Les bibliothécaires, quant à eux, investissent la blogosphère au début des années 2000. Le premier biblioblog français, BiblioAcid, est animé par Nicolas Morin et Marlène Delahaye, à partir de 2003, ce qui fait dire à ces derniers que « les bibliothécaires n’ont donc pas été particulièrement précurseurs dans ce domaine » (p. 64). Bérengère Stassin relève également la peu nombreuse littérature en langue française étudiant la blogosphère info-doc, a contrario de la foisonnante littérature en langue anglaise sur le sujet.
En guise de préambule à son analyse de la blogosphère info-doc et de ses auteurs, l’auteure rappelle utilement que « la création de contenus et les contributions relevant du commentaire ou de la critique de l’actualité médiatique, politique ou encore économique [sont] l’apanage “d’une minorité sociale, celle qui d’ores et déjà exerçait des activités en lien avec l’information et la culture avant l’arrivée de l’internet” » (p. 39).
Le lecteur apprendra alors, d’une part, que lesdits auteurs de la blogosphère info-doc partagent un intérêt pour le web et une appétence pour l’écriture en ligne, ainsi – et c’est essentiel – qu’un projet cognitif visant à échanger ou à construire des connaissances en lien avec l’information et la documentation, ce qui permet à Bérengère Stassin de qualifier cette blogosphère de « communauté de savoirs en ligne ». Ce souhait de diffuser des connaissances se double pour la recherche d’un esprit de vulgarisation.
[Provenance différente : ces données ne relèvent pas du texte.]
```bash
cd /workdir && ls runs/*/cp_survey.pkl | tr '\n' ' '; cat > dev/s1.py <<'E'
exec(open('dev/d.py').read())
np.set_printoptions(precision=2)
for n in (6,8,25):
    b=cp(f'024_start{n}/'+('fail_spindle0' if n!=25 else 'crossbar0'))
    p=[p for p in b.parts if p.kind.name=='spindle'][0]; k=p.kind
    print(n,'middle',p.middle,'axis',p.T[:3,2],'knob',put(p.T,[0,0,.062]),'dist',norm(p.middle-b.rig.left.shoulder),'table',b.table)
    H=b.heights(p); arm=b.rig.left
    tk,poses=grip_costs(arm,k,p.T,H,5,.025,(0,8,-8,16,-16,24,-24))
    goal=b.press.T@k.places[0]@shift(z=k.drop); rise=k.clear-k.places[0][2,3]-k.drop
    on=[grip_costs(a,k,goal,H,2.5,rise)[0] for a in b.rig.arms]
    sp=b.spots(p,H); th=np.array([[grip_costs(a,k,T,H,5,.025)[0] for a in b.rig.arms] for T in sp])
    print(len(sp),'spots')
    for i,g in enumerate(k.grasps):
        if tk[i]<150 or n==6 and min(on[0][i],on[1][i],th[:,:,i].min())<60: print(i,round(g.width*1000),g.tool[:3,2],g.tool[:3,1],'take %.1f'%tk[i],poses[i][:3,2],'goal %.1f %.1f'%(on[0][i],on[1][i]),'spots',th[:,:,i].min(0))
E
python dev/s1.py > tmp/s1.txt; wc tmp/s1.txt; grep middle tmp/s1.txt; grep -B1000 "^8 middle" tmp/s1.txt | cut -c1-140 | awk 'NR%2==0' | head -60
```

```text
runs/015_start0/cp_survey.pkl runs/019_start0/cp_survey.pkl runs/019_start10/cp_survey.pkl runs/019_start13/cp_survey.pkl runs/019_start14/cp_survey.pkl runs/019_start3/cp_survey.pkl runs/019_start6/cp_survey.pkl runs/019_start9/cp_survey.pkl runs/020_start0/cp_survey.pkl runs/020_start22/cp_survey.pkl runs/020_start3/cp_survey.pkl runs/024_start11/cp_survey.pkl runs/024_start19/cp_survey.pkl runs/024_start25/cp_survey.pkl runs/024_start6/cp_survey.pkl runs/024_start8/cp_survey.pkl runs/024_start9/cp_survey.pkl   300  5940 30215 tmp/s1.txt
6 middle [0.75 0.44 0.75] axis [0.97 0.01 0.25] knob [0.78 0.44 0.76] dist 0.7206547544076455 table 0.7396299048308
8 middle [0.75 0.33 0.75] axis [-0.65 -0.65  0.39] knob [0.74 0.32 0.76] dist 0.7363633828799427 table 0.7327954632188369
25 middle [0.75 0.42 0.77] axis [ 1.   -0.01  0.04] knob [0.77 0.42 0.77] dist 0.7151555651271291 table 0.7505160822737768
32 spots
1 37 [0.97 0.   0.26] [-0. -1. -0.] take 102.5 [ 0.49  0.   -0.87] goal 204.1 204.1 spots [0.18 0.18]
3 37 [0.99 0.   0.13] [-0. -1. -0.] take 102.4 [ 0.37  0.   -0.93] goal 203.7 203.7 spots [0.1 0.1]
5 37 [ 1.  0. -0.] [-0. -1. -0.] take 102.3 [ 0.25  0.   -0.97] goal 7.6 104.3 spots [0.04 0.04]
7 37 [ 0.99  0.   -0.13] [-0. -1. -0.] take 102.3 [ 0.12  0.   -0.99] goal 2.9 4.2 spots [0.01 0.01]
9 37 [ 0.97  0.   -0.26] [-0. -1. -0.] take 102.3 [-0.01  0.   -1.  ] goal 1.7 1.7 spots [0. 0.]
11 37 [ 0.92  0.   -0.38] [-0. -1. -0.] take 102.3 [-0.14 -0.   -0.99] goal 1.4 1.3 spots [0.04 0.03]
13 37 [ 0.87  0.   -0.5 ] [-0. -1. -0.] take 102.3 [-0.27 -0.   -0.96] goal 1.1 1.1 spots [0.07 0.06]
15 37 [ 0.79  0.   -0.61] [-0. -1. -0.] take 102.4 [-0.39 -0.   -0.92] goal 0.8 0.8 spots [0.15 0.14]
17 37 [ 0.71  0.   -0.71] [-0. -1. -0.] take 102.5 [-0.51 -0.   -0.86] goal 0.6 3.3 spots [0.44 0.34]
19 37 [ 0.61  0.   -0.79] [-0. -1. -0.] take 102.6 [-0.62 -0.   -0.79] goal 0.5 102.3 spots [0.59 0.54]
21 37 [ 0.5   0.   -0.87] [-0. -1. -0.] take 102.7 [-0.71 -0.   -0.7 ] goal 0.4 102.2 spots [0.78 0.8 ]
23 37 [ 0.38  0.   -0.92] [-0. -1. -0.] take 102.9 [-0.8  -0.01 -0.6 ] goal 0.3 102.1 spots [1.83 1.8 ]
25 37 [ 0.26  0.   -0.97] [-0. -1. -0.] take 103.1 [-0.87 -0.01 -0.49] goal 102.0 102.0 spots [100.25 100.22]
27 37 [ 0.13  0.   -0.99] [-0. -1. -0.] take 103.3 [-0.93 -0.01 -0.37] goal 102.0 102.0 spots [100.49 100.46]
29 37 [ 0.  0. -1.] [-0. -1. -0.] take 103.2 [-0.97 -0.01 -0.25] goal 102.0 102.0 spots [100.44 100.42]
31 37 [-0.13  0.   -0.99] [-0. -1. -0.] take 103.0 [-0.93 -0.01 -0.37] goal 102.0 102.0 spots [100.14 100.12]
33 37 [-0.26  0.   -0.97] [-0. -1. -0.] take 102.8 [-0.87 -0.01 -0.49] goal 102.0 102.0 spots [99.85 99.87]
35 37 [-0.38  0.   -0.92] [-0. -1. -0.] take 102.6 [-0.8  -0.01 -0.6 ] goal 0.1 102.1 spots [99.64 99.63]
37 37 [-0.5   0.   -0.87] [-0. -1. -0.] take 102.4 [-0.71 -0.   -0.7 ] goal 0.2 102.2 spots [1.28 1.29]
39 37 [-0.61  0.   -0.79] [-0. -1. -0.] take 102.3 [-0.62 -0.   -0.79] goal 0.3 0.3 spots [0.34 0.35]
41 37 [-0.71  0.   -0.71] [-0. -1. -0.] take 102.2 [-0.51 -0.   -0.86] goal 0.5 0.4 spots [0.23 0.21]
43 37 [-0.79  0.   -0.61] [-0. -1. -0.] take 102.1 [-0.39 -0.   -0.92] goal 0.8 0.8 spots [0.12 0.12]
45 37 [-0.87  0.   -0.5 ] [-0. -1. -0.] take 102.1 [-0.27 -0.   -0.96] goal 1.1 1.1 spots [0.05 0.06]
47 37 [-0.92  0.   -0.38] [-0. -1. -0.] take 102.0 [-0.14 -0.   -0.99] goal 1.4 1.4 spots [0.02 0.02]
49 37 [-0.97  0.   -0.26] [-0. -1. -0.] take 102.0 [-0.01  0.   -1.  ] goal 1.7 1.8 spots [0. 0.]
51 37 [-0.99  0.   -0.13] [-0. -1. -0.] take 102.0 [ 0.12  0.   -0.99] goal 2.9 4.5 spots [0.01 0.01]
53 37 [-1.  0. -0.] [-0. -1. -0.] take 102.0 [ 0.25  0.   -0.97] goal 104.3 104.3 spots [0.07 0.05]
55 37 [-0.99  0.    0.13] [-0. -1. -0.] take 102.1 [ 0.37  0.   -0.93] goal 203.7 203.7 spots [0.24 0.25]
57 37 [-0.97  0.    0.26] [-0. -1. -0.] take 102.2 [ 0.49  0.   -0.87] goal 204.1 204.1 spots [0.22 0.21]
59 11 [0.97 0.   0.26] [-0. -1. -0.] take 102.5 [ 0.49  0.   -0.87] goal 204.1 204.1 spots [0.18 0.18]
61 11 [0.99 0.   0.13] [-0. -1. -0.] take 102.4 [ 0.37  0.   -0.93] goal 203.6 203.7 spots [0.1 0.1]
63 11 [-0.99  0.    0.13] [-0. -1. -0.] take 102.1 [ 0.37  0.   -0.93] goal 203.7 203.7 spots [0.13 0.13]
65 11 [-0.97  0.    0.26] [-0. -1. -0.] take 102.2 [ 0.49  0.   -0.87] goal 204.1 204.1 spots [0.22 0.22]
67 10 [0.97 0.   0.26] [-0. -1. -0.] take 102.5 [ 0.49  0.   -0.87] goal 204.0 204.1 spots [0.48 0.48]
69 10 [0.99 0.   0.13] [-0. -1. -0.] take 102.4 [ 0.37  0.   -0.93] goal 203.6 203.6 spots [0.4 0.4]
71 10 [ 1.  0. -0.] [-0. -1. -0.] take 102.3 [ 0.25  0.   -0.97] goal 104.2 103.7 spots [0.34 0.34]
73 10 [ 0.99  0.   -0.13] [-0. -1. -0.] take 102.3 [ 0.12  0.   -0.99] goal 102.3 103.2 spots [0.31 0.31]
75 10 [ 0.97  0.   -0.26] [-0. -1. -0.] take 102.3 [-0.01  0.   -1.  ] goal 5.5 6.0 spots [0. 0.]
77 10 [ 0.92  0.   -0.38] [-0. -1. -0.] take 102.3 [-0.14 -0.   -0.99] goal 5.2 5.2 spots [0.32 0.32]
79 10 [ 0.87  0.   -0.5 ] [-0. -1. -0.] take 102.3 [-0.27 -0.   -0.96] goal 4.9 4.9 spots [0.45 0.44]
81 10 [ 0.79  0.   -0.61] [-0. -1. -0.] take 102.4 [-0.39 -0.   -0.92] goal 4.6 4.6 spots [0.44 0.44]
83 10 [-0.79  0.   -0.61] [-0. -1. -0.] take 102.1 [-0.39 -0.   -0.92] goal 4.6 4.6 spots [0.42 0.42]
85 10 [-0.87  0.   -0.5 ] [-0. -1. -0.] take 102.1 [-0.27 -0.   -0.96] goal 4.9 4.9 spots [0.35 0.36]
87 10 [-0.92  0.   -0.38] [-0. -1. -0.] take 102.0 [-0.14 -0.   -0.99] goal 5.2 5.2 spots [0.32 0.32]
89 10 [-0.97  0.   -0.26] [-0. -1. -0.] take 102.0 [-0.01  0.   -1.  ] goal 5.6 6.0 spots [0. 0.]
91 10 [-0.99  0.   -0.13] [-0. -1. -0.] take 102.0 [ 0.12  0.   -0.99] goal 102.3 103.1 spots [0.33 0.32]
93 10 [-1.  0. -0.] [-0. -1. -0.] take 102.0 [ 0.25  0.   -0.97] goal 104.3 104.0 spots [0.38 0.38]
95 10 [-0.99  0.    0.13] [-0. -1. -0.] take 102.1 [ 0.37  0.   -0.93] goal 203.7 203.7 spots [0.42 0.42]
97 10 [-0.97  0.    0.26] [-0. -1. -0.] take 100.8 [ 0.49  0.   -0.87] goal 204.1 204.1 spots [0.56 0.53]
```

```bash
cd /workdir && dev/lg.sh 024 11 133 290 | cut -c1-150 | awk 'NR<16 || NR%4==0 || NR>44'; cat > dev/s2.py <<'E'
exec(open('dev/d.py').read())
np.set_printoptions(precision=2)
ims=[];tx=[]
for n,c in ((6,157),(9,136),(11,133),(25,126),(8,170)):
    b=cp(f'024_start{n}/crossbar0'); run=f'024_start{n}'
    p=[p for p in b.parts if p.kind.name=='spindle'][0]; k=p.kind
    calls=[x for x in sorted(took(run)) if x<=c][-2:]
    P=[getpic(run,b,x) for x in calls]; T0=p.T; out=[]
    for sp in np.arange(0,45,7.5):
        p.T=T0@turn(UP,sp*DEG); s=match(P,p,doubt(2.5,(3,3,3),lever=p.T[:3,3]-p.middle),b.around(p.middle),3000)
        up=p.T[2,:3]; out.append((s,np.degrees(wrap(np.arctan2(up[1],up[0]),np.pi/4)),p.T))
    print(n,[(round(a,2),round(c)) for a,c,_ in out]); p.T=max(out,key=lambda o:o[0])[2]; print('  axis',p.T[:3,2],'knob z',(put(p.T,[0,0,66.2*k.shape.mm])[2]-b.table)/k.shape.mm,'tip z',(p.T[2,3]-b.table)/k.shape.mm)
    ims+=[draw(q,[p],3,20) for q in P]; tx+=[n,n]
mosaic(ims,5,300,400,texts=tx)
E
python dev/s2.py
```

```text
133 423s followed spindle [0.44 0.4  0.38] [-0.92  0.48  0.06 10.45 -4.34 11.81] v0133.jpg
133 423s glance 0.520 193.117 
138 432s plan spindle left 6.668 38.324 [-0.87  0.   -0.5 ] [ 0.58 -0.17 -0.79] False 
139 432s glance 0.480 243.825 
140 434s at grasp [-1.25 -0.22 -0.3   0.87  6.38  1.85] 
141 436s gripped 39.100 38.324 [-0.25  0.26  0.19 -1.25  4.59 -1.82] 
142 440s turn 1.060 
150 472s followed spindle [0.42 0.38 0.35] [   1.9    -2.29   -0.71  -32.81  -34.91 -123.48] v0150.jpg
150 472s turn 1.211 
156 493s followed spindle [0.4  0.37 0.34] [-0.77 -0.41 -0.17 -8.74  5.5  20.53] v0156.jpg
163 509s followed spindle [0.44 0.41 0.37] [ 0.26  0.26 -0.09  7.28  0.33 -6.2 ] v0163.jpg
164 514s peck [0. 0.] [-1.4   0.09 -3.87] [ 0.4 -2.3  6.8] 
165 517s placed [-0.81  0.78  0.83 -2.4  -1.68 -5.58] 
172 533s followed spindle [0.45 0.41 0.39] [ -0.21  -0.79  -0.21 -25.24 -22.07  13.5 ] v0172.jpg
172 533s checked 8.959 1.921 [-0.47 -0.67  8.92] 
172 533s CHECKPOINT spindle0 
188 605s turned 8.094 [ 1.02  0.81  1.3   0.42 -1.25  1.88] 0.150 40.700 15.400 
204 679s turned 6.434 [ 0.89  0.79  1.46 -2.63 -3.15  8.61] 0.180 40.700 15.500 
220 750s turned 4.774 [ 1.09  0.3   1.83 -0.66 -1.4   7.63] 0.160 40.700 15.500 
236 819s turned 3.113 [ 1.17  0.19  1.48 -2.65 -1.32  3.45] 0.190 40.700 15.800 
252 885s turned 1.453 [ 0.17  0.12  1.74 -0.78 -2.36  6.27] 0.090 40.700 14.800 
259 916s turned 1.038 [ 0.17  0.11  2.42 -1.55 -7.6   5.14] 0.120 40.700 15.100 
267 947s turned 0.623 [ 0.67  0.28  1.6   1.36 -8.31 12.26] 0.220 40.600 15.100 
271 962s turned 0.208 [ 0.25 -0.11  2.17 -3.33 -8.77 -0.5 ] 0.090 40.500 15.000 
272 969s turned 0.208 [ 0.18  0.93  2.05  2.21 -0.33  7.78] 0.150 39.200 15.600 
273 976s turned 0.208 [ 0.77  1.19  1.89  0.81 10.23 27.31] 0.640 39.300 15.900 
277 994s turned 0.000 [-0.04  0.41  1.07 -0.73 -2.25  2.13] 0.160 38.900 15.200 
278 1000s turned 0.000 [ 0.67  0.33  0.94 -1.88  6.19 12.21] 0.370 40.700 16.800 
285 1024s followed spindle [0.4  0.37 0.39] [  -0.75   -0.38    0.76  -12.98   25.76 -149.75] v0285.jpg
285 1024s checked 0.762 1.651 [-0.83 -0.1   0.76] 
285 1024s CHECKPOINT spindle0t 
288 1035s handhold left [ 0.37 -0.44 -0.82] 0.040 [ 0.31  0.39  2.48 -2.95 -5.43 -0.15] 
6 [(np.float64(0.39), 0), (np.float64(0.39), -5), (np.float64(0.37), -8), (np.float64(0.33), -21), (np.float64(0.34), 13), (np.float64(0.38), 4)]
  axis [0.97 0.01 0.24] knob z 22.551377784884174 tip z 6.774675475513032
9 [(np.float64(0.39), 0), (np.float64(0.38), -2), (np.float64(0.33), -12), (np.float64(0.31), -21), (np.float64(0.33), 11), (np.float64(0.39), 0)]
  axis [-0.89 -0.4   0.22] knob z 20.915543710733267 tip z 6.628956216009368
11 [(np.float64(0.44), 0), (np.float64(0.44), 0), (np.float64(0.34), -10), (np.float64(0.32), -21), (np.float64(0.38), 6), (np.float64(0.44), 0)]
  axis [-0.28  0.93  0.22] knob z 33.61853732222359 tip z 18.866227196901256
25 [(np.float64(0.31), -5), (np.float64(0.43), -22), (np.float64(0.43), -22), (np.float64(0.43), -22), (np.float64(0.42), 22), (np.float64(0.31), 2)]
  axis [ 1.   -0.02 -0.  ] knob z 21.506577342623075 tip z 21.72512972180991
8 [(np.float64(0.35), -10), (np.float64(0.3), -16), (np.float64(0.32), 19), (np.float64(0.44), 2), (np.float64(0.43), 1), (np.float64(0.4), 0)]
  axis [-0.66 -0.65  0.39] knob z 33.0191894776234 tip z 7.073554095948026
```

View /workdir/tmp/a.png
D’autre part, aux yeux de certains membres de cette communauté, déplorant la lenteur du processus éditorial classique et le trop faible nombre de canaux traditionnels de partage et de diffusion de la connaissance en info-doc, ce projet vise à compléter l’information diffusée par les institutions de formation mais aussi les revues et les autres formes de publications professionnelles qui apparaissent comme « insatisfaisant[e]s » (p. 327).
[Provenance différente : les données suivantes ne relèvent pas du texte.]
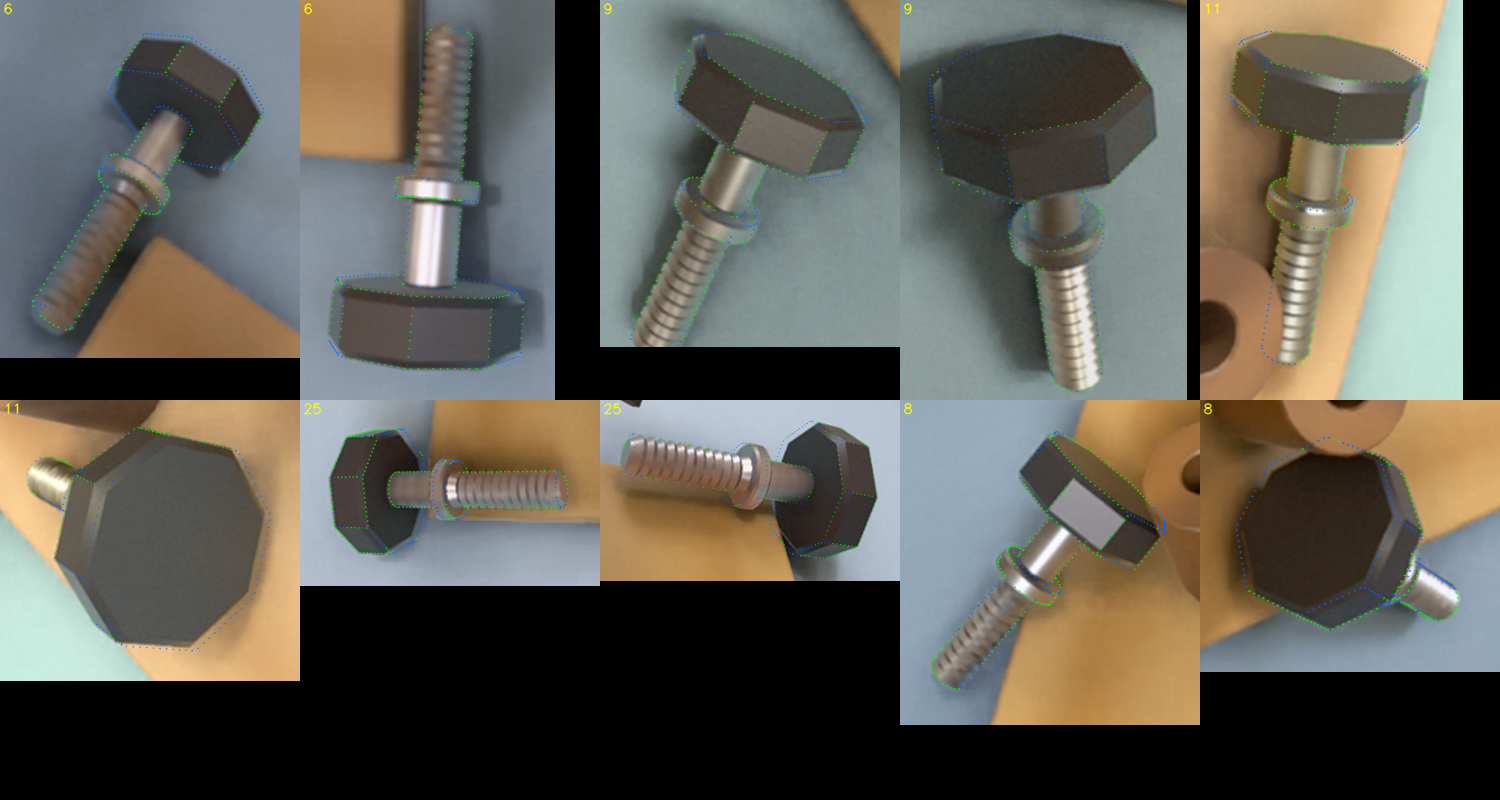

De manière générale, plus un blogueur publie, plus il augmente sa visibilité. Comme toutes les blogosphères, rappelle Bérengère Stassin, la blogosphère info-doc est sujette à une loi de puissance, au sens où un petit nombre d’acteurs occupe une position centrale alors que le plus grand nombre est relégué en position périphérique, et qu’un petit nombre de thèmes fait l’objet d’un grand nombre de billets. Cela explique la place centrale des blogueurs généralistes, qui jouent un rôle d’interface entre les différents blogs spécialisés, et que trois thèmes, sur une centaine, représentent un quart des contenus produits par la blogosphère.
Ce travail a le grand mérite d’ouvrir la voie à de futurs travaux de recherche dont voici quelques pistes.
Une baisse significative du nombre de billets publiés sur la période étudiée – 2 444 billets publiés en 2010 contre 1 461 en 2012 (p. 247) – pose question : une analyse quantitative des contenus et son inscription dans le temps long (relatif) de la blogosphère info-doc restent à mener.
Bérengère Stassin n’avance pas d’hypothèse au sujet de la récurrence ou de l’obsolescence des thèmes abordés par les blogueurs. D’autres études sur des périodes différentes que celle étudiée autoriseraient à qualifier de « récurrent » ou d’« obsolescent » tel ou tel thème.
Dans les dernières pages du livre, il est dit que le blog n’est qu’une « brique d’un mur » (p. 342). L’étude des autres dispositifs visant à promouvoir l’expertise et la réputation des acteurs de la blogosphère info-doc reste à faire.
Enfin, le veilleur attentif de la blogosphère info-doc s’amusera, à la lecture, à retrouver l’identité, anonymisée, des blogueurs interrogés.